Strona:Augustyn Thierry - Spiskowcy.djvu/164

Ta strona została przepisana.

— Ojcze!... Litości, drogi ojcze!... Byłem szalony... kochałem!
Starzec skrzywił twarz: była na niej rozpacz, obawa, duma — wszystkie uczucia, a przecież schylił głowę i zamilkł. Znów cisza panowała w gabinecie. Z ulicy dochodziły odgłosy miejskie, a w tej chwili panowały nad niemi dźwięki piszczałek i rulady bębnów pułku grenadjerów, który defilował przez plac Carouselu.
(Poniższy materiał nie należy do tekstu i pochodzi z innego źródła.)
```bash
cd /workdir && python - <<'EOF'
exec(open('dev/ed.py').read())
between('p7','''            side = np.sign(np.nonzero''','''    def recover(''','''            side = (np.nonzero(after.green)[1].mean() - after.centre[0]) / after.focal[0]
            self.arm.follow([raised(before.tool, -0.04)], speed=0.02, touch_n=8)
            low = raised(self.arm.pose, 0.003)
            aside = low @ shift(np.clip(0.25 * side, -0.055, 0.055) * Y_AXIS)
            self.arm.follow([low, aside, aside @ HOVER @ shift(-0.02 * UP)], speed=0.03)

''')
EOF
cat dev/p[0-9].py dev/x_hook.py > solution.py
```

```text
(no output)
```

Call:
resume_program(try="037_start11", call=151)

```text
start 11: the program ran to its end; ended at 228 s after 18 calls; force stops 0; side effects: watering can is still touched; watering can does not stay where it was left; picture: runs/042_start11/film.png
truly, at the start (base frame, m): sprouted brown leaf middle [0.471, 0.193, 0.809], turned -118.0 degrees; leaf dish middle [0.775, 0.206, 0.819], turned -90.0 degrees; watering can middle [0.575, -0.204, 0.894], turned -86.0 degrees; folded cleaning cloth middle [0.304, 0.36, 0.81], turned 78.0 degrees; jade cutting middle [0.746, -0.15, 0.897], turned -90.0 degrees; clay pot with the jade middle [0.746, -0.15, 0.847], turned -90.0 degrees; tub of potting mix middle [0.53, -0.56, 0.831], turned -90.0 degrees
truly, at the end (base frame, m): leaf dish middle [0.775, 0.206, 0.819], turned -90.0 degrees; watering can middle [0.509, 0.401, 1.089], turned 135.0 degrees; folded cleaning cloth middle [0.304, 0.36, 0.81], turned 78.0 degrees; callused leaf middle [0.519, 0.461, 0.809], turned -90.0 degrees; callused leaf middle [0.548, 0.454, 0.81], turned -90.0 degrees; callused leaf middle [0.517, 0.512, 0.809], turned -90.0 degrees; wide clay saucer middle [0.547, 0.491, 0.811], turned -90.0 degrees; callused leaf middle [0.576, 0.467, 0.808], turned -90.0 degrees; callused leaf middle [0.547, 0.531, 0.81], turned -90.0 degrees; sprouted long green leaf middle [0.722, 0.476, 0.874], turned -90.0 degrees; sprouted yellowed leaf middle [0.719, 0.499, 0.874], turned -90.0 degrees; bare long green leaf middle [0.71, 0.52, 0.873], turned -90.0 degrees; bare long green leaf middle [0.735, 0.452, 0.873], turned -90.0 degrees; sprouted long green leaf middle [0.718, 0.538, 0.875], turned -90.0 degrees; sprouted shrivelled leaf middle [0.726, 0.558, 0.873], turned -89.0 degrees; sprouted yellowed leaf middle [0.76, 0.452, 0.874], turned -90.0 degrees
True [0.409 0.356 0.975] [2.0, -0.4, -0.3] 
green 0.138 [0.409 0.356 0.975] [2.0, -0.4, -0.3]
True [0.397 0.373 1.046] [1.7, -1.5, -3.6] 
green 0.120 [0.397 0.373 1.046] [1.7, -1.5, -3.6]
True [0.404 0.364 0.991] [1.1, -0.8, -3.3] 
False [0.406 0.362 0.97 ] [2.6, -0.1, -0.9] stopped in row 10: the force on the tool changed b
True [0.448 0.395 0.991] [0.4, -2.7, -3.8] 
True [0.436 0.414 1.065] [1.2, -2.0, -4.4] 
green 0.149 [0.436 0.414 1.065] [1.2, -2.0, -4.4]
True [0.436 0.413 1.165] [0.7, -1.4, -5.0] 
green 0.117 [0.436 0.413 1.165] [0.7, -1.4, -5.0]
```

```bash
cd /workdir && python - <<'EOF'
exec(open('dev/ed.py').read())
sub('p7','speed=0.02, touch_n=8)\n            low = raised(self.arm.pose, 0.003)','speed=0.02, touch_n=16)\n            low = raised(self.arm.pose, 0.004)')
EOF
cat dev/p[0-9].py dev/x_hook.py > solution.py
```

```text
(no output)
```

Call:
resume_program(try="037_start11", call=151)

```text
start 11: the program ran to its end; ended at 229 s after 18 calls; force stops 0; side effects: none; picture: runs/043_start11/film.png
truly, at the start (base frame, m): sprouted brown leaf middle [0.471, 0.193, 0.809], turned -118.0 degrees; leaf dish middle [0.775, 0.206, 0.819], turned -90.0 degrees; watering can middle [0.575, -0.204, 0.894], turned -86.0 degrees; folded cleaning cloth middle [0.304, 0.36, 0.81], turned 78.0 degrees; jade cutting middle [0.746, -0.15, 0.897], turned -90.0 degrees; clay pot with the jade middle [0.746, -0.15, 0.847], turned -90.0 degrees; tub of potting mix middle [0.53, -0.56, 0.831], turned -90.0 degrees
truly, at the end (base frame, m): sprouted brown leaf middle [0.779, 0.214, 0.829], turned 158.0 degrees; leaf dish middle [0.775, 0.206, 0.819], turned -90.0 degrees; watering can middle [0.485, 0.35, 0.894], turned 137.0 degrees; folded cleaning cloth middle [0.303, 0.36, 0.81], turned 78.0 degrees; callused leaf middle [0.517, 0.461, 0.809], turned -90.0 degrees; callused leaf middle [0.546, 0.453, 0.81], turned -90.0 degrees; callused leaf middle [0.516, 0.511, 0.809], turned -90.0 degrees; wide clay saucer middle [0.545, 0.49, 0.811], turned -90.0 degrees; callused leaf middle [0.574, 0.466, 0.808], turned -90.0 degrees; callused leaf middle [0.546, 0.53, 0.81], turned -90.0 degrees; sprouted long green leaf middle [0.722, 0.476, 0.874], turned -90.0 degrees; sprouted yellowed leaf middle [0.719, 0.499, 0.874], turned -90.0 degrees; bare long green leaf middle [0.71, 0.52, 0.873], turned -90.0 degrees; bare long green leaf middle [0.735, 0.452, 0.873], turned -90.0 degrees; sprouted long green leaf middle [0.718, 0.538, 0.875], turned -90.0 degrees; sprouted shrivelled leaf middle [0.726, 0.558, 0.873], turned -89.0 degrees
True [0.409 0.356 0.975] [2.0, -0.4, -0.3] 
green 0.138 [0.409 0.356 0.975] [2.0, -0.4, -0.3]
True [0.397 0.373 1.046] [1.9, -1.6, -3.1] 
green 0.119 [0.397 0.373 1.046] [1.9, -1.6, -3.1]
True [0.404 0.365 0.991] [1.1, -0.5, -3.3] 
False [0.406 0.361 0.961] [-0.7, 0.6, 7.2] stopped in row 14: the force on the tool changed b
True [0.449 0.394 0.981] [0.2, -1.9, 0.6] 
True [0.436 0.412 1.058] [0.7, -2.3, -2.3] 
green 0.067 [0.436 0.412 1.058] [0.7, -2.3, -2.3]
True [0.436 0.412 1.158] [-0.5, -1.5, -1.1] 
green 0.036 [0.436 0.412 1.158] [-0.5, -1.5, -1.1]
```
Zwykle w tej porze rozstawiano warty w pałacu Tuileryjskim.
Pan minister przeglądał jakieś papiery; znalazłszy widać szukany, odezwał się do winowajcy:
— Panie Besnard, śledztwo — oh, śledztwo jeszcze bardzo niedokładne, ogólnikowe zaledwo — stawia panu zarzut premedytacji i przygotowania zasadzki.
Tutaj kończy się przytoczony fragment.